Friday, April 19, 2013

Chicken stock & chicken noodle soup

We used to have a favorite chicken noodle soup (a recipe from Cooking Light that used canned chicken broth, boneless chicken thighs, and dumplings instead of noodles), until the day I happened upon Deb's recipe for homemade chicken soup...and then we had a new favorite. I posted the recipe I used here.

I make this soup at least once per week, no longer following a recipe, varying the amounts depending on whether or not I want ingredients to freeze or if I have another recipe during the week ahead that needs broth or chicken. And now that we've gone unprocessed, I've incorporated homemade whole wheat noodles, too.

Chicken stock
2 T oil (safflower or olive)
6 pounds chicken pieces (3 breasts, 3 leg pieces)
1 onion, cut into four or six large pieces
1 carrot, cut into three or four chunks
1 celery stalk, cut into three or four chunks
1 bay leaf
1/2 tsp thyme
1 tsp salt
a few turns of freshly ground pepper
12 cups water

1. Heat the oil in a large stock pot over medium-high heat. Add half of the chicken and cook for a few minutes until browned; then flip. Remove to a plate. Repeat with remaining oil and chicken.
2. Lower the heat to medium-low and add the veggies. Cook for a few minutes until browned.
3. Add chicken back into the pot.
4. Add spices and water, and bring to a boil. Lower the heat, partially cover the pot, and simmer the stock, for 60 - 90 minutes, skimming off the yucky stuff that appears on the surface.
5. Remove the chicken. Let it cool, and then pull the meat off the bones.
6. Strain the stock over a large glass measuring cup or a pitcher. Press on the vegetables to get out all of the flavor.

Egg pasta
4 eggs
3 c flour (2 c white whole wheat, 1 c all-purpose) ~ 14 ounces

1. Combine eggs and flour in a food processor until they form a ball.
2. Wrap the ball of dough in plastic wrap and let rest for at least 30 minutes.
3. Roll the pasta thinly, dust with flour, roll up, and use a pizza cutter to slice into 1/4 inch strips.

Chicken noodle soup
2 tsp olive oil
1 onion, chopped
3 - 4 carrots, chopped
3 - 4 stalks of celery, chopped
1/2 tsp thyme
1/4 tsp salt
a few turns of freshly ground pepper
8 c homemade chicken stock
2 - 3 c cooked chicken
5 - 6 ounces fresh pasta
1 cup frozen vegetables (1/2 c corn, 1/2 c peas)

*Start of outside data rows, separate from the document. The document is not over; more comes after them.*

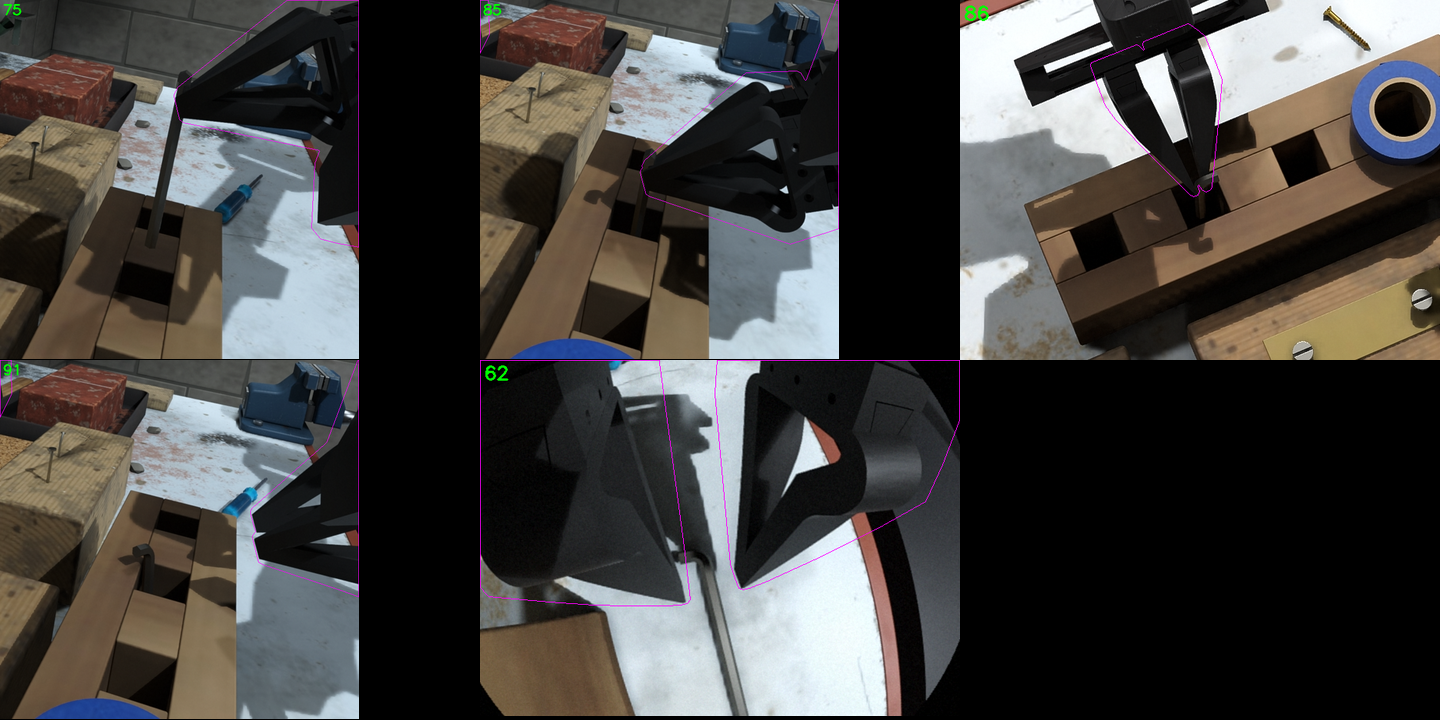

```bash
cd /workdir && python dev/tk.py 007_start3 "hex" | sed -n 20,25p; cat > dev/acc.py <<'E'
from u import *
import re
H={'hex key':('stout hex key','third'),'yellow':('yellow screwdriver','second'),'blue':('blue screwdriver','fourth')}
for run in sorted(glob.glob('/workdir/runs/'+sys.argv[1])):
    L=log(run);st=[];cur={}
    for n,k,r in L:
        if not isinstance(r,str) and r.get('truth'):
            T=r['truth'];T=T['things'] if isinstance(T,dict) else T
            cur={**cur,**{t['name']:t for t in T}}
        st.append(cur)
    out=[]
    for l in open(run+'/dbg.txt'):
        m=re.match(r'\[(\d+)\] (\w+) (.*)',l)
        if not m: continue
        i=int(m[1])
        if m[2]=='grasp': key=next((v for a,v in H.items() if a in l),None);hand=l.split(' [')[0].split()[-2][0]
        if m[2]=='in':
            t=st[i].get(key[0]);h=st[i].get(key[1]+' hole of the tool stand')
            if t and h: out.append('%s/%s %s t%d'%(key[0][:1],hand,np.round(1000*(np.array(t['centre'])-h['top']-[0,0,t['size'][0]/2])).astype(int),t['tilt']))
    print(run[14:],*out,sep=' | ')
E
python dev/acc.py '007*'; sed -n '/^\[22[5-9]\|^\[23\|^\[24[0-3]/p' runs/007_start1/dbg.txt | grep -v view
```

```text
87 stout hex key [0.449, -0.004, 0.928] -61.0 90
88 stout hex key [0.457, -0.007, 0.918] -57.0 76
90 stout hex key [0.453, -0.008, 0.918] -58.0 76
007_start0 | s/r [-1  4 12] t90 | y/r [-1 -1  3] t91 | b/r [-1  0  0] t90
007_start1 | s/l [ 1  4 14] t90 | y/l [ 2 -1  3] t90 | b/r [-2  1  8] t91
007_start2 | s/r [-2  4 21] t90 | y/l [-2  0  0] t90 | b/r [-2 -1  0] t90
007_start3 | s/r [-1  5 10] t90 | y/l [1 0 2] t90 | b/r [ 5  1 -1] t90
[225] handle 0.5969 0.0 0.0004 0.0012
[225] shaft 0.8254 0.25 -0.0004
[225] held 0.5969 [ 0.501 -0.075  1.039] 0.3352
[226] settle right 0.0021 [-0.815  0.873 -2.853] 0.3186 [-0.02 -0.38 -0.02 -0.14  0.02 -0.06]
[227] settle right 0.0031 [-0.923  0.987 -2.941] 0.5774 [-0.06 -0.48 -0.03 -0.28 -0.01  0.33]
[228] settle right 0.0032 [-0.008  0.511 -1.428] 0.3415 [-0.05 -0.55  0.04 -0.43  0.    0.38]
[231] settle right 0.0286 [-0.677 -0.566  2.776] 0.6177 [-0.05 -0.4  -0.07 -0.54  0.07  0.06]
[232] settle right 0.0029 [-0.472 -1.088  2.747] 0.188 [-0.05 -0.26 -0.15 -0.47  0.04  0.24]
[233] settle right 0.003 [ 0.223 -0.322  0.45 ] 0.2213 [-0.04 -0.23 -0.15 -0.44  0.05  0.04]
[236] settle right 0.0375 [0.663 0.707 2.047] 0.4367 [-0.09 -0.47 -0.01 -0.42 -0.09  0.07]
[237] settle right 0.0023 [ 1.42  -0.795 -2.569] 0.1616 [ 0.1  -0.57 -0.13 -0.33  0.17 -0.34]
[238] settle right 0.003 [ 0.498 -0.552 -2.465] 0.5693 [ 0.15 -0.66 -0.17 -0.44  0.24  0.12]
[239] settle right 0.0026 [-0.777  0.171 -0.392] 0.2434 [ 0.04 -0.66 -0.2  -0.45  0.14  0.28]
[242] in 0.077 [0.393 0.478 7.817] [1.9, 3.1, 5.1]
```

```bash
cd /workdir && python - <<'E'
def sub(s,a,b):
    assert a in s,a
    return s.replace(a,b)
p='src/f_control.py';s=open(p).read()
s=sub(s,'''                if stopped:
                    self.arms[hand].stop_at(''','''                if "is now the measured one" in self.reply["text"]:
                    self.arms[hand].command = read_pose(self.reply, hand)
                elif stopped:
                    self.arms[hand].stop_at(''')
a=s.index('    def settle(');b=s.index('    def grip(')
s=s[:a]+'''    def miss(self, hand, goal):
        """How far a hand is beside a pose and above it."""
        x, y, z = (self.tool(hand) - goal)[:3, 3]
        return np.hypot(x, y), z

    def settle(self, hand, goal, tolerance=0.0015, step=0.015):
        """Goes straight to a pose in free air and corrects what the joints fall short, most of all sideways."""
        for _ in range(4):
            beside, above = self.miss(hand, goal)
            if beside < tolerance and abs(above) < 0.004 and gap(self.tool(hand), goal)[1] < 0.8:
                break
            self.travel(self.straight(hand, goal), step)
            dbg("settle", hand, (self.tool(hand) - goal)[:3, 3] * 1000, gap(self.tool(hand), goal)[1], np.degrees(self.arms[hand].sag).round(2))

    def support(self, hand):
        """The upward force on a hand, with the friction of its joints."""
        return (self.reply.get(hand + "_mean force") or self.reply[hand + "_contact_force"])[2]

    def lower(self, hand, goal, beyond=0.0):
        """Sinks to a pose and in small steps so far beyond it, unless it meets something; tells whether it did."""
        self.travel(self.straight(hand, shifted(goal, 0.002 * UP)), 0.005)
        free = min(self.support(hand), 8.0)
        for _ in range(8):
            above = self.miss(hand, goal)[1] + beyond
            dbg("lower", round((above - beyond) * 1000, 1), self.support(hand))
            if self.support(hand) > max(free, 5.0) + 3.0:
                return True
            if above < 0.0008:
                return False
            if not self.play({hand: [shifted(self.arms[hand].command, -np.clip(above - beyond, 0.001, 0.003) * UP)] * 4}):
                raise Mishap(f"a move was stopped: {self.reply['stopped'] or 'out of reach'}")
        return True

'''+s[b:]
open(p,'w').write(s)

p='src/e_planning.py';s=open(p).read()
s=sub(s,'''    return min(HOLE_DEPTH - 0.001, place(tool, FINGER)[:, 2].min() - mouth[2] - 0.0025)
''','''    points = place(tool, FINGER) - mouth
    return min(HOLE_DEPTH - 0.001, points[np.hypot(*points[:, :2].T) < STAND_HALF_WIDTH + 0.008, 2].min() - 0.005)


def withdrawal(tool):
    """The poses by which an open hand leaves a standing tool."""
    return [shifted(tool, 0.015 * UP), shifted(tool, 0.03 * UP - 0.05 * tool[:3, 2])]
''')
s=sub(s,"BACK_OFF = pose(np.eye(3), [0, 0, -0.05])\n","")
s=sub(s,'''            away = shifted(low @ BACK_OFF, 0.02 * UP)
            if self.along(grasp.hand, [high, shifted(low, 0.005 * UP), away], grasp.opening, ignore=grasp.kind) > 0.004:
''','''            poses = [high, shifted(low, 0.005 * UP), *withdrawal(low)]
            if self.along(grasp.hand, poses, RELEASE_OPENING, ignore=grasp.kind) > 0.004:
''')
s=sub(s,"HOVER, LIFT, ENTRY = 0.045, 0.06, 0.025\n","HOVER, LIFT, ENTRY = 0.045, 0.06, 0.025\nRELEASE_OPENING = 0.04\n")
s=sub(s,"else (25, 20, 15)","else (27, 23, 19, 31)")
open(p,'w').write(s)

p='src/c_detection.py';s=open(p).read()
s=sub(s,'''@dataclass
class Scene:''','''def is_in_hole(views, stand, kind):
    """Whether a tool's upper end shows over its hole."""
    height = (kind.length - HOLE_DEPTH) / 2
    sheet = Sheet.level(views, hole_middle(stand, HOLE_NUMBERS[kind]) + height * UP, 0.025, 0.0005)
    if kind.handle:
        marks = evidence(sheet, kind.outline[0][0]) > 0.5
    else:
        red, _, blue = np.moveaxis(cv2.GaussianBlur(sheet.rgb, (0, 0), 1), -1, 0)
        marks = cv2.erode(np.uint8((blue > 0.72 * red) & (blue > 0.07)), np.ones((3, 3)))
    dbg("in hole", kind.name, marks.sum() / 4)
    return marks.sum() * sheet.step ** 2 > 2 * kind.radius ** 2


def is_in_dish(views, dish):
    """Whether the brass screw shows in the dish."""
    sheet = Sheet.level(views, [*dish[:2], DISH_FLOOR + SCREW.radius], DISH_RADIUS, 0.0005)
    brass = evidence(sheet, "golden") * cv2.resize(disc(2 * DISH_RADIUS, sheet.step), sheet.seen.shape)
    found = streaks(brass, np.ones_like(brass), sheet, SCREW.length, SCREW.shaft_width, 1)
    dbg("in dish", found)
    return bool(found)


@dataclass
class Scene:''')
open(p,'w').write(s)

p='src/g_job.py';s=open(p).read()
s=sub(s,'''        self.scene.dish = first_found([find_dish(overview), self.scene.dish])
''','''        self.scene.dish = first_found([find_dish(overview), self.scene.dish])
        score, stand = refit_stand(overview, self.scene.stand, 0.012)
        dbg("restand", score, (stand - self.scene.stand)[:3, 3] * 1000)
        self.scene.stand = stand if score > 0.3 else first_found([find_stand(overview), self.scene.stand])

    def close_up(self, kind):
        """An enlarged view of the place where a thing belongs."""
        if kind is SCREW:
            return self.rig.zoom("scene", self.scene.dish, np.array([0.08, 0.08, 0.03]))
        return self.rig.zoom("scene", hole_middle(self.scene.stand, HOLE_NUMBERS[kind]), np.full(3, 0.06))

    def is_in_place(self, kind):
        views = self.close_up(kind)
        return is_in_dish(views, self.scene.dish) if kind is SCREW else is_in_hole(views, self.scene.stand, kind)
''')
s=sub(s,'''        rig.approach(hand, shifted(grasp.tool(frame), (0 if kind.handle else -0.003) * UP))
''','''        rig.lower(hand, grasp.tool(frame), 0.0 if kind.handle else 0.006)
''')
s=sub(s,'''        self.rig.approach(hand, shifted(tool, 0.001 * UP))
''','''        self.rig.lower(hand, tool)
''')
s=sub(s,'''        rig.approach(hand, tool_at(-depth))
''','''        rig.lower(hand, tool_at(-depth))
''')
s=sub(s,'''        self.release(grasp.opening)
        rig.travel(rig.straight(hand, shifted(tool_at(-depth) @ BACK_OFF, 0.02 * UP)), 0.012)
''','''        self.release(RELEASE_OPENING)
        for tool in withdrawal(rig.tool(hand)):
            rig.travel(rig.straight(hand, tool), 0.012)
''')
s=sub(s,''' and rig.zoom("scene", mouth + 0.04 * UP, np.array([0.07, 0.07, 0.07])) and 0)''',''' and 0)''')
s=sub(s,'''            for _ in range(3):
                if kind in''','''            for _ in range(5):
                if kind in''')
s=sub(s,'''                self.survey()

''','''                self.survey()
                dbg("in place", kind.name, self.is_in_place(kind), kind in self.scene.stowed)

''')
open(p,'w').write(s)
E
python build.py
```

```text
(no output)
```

1. Heat the oil in a large stock pot over medium heat. Sauté the veggies until softened, five minutes or so.
2. Add the broth, thyme, and salt and pepper, and bring to a boil. Simmer for 10 or 15 minutes.
3. About four minutes before you want to eat, add the chicken and pasta; two minutes later, add the frozen veggies.

1 comment:

  1. All of these look so good. I will have to try your recipe for the stock and the soup. I just started making my own of both and they are sooo much better. Thanks for sharing.